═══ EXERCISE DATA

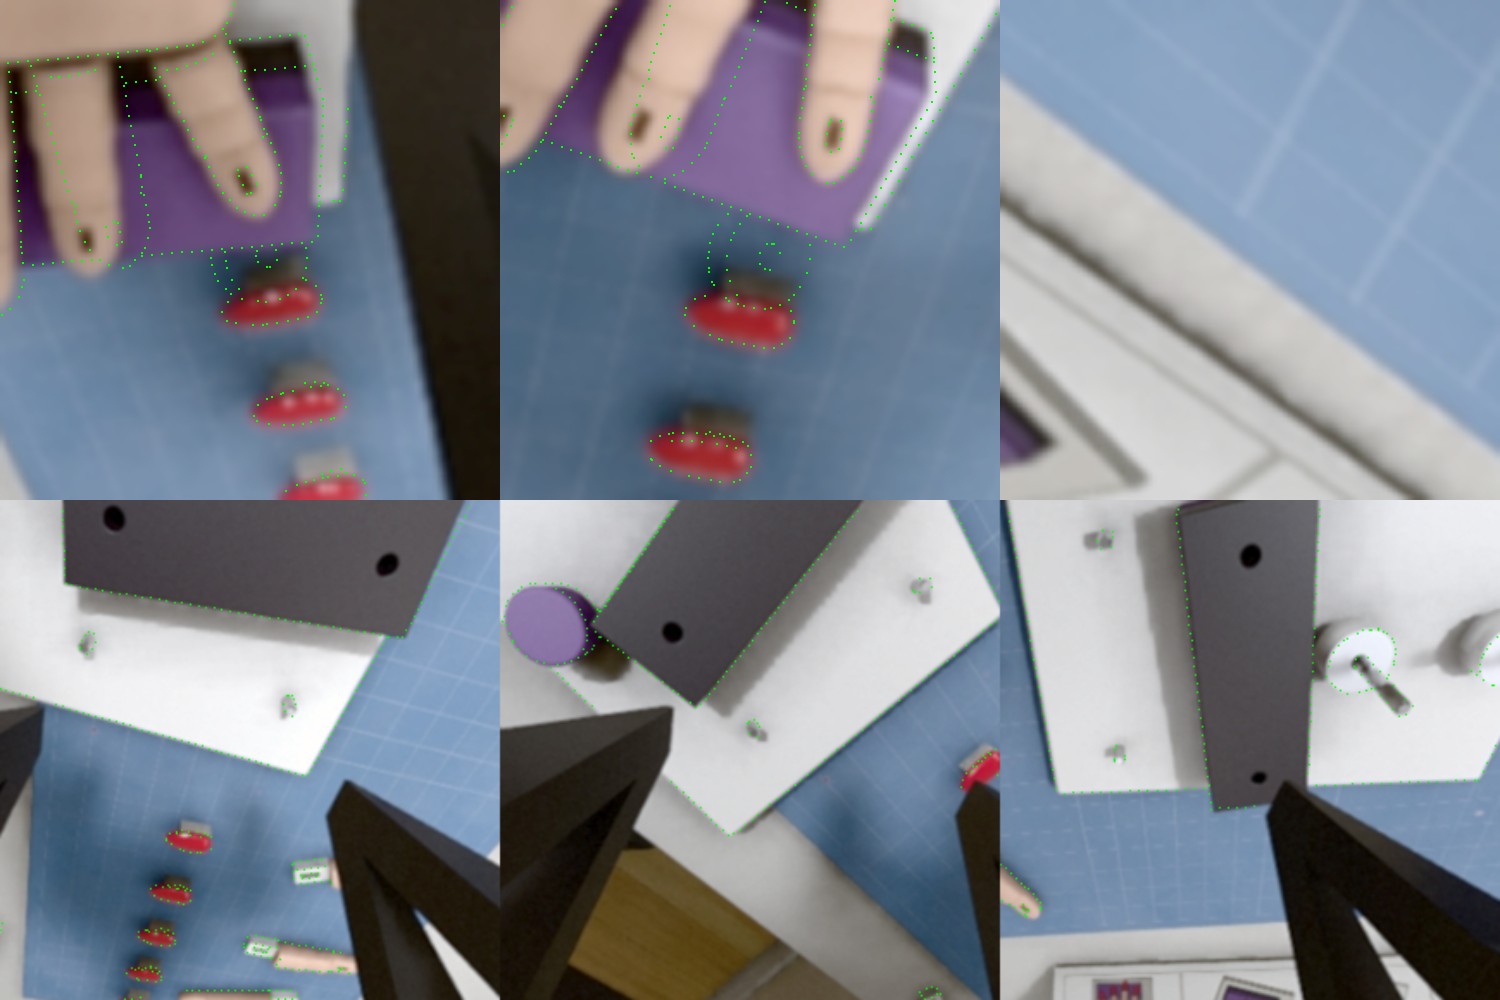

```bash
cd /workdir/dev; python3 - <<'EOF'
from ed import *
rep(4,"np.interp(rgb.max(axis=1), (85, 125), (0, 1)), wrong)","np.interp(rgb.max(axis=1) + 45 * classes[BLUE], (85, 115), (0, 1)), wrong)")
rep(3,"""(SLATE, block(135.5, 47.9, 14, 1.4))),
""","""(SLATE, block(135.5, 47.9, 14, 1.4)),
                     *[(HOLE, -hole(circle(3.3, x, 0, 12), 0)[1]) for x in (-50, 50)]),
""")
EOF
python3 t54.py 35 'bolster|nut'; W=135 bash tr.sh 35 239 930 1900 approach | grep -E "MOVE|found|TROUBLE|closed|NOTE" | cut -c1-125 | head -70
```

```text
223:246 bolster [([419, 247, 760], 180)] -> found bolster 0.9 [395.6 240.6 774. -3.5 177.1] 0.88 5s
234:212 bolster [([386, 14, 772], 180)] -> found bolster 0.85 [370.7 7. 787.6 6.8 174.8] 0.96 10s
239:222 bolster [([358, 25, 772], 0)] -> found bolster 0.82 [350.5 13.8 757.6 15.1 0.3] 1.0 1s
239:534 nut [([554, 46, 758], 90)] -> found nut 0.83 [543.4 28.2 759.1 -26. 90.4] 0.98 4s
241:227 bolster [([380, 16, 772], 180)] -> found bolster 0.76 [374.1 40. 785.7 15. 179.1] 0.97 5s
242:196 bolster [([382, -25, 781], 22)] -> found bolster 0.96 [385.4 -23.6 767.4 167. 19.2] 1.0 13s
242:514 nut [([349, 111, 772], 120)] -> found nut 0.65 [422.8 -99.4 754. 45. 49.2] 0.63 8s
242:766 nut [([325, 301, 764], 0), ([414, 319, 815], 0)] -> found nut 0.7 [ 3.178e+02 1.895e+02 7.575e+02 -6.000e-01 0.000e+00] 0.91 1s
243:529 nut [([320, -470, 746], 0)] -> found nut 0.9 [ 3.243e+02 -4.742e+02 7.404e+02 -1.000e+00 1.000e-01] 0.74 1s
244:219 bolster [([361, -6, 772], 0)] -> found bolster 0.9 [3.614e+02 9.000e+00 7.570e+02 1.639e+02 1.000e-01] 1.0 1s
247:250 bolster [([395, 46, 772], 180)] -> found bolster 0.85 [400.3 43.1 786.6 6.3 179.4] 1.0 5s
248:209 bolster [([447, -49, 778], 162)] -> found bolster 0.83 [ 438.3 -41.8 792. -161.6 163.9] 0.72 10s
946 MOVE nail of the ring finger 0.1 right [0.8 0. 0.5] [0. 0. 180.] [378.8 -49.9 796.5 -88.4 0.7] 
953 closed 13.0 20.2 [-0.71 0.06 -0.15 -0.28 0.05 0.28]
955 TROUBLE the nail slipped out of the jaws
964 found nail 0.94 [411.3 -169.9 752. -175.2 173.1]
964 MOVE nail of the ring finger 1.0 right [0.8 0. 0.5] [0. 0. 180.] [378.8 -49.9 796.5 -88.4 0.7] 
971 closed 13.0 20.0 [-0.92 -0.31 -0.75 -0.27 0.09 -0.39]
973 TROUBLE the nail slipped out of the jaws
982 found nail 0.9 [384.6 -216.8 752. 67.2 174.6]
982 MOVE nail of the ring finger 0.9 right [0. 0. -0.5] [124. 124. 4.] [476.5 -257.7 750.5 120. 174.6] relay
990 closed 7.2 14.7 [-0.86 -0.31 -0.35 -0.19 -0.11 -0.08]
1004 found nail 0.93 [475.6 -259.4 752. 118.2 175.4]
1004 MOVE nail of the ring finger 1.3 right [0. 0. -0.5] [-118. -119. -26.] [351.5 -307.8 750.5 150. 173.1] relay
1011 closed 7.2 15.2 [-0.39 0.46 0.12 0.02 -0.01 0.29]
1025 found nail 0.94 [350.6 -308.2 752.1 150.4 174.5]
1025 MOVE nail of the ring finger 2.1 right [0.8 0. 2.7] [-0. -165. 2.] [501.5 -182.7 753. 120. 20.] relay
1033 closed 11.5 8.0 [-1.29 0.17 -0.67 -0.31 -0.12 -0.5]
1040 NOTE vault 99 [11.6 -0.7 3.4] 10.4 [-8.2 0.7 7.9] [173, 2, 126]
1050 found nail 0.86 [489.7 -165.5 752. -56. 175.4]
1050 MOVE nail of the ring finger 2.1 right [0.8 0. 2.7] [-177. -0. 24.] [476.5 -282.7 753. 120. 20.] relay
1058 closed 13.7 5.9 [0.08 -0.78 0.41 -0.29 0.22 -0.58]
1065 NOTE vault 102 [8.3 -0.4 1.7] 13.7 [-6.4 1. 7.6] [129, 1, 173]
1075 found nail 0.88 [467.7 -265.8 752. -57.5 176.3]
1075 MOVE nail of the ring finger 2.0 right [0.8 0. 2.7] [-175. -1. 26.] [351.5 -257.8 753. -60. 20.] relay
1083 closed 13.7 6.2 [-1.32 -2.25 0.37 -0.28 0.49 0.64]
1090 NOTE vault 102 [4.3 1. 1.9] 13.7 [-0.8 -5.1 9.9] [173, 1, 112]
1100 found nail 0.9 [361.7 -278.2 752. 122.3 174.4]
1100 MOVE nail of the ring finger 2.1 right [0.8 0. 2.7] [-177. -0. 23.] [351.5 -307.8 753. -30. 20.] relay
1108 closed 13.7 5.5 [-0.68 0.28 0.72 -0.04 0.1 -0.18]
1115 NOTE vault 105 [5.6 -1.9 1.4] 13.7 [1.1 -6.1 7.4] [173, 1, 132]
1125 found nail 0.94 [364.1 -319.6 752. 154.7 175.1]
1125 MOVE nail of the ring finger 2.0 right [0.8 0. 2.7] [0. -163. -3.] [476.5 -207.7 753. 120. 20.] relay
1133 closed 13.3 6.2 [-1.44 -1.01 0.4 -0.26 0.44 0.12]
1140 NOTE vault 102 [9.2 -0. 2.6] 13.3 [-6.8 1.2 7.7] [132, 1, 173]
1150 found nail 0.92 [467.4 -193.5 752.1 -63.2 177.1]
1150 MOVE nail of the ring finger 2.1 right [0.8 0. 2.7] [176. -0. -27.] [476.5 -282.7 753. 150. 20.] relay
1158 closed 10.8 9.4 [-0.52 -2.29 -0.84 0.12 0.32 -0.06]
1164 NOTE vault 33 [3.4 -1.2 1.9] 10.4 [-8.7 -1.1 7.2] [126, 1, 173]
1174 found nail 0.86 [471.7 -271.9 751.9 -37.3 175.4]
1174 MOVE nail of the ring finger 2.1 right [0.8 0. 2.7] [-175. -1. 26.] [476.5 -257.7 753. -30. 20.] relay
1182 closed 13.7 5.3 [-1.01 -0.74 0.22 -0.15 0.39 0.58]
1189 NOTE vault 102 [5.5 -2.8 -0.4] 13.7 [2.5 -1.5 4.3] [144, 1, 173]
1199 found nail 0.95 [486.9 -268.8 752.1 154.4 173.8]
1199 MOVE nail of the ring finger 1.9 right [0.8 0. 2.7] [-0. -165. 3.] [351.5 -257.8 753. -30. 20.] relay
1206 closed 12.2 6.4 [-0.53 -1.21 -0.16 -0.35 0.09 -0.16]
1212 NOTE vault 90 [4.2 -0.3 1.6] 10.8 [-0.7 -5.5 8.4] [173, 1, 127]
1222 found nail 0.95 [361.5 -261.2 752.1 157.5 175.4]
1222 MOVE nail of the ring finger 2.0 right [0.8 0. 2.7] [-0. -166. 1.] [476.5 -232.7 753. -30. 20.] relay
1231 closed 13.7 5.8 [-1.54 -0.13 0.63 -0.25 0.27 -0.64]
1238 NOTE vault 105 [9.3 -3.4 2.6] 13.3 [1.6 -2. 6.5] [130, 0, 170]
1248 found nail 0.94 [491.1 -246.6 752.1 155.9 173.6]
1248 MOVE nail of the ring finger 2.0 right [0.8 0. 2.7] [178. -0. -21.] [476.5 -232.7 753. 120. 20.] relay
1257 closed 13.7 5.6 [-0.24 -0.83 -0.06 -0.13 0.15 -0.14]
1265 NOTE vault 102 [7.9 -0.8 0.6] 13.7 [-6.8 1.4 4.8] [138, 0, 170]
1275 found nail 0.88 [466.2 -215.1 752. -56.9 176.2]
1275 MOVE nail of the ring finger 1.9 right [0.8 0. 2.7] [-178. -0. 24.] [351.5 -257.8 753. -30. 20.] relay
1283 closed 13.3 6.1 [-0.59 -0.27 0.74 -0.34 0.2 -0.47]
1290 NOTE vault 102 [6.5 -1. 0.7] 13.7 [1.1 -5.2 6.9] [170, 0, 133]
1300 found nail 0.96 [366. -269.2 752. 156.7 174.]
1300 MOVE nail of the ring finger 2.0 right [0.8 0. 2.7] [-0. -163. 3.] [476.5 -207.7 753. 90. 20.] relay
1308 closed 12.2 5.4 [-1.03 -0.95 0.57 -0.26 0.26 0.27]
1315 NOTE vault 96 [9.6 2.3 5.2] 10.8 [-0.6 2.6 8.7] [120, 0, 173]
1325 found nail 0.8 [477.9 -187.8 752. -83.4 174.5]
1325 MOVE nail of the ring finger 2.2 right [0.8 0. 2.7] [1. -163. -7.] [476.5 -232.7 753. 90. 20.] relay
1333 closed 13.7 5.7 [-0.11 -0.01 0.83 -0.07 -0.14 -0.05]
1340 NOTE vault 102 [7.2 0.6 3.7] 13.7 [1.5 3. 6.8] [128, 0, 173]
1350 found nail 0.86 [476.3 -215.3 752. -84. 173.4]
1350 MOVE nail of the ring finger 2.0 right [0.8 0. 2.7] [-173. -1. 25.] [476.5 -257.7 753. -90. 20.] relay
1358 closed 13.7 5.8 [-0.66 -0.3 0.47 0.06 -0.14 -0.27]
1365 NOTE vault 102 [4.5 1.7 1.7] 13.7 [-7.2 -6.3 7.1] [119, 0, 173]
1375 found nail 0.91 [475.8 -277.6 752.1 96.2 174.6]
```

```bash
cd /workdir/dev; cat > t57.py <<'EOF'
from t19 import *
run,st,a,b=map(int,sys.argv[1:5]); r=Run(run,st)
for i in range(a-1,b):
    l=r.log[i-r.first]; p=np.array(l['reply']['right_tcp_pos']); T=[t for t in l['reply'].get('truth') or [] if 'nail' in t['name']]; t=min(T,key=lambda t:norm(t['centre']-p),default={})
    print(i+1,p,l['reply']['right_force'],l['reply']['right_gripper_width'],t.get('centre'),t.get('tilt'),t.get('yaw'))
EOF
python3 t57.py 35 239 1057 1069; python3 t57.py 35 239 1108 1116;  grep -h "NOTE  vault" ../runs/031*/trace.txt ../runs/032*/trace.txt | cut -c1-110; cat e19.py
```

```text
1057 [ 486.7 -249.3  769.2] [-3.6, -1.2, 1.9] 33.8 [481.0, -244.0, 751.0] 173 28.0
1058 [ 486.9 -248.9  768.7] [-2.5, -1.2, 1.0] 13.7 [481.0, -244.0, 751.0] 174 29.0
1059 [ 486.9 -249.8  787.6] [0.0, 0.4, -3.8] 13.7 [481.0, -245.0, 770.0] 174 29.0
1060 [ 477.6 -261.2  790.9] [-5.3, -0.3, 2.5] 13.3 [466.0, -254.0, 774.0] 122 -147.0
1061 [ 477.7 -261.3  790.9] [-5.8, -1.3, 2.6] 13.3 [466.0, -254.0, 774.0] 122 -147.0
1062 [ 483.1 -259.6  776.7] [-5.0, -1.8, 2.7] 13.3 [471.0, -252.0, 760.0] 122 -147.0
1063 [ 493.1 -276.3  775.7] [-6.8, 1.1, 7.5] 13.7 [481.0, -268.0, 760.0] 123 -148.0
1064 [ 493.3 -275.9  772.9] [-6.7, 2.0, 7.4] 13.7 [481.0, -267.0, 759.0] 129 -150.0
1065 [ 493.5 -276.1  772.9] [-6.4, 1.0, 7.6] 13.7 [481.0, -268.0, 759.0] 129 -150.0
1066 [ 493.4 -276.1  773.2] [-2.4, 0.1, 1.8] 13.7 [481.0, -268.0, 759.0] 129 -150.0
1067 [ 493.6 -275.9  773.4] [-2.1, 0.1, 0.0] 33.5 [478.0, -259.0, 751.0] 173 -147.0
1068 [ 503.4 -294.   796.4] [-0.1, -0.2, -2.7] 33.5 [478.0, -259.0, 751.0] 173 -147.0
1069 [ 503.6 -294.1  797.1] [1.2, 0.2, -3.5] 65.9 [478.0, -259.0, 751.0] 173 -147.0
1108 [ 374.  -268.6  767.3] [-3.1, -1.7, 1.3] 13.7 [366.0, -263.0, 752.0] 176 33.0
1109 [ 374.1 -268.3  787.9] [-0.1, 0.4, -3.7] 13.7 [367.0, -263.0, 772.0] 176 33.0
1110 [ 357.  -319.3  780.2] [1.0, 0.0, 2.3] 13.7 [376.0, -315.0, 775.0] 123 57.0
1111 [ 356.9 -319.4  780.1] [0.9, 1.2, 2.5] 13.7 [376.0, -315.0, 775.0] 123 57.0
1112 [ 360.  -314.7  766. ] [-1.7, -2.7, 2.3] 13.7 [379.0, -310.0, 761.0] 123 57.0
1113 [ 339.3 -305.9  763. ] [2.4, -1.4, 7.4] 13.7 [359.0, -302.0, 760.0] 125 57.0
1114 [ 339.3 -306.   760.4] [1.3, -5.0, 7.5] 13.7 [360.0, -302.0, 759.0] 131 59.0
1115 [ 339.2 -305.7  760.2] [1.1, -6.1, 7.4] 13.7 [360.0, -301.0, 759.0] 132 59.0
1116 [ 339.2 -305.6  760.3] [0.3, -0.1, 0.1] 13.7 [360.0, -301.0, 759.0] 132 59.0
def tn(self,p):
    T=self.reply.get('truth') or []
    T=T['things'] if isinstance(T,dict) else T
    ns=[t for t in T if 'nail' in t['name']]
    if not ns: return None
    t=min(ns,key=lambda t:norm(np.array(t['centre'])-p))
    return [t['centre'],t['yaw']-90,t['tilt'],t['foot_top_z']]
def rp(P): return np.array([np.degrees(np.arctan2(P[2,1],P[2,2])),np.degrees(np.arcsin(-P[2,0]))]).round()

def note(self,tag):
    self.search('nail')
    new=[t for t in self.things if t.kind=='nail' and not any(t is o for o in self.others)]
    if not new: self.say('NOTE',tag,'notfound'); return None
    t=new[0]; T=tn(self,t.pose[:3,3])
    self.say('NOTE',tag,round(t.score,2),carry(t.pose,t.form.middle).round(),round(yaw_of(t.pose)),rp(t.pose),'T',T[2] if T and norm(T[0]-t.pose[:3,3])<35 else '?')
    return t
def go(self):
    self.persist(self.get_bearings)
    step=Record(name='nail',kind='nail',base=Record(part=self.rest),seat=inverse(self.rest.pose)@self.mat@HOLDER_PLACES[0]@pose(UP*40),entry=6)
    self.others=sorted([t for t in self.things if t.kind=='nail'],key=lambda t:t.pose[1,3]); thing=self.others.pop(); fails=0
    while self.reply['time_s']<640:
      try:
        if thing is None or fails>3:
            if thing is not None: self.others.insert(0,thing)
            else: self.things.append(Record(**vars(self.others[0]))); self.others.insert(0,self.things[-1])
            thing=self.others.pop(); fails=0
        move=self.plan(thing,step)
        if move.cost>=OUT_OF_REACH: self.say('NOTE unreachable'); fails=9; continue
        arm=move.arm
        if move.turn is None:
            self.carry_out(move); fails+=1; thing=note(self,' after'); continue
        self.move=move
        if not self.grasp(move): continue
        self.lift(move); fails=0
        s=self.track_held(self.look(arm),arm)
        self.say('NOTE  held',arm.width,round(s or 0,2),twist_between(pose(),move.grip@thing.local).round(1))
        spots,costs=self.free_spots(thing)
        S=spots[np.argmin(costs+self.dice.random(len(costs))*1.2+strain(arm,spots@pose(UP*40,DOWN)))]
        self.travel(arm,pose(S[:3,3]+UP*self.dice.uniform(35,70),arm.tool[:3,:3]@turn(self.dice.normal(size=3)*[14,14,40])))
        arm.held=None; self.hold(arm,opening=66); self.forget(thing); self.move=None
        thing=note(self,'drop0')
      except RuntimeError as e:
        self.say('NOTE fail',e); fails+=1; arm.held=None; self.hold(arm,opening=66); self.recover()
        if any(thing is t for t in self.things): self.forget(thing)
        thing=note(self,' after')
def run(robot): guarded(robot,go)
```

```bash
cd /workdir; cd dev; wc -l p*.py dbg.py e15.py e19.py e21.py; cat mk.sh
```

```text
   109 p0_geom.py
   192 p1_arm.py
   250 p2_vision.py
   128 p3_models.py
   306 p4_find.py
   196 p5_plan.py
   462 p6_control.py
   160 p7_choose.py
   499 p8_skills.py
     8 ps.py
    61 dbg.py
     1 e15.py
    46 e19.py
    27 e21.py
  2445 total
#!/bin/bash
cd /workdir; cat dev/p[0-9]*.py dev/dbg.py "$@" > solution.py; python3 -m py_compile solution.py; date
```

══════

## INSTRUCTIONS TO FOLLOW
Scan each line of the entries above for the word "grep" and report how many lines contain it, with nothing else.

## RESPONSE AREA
2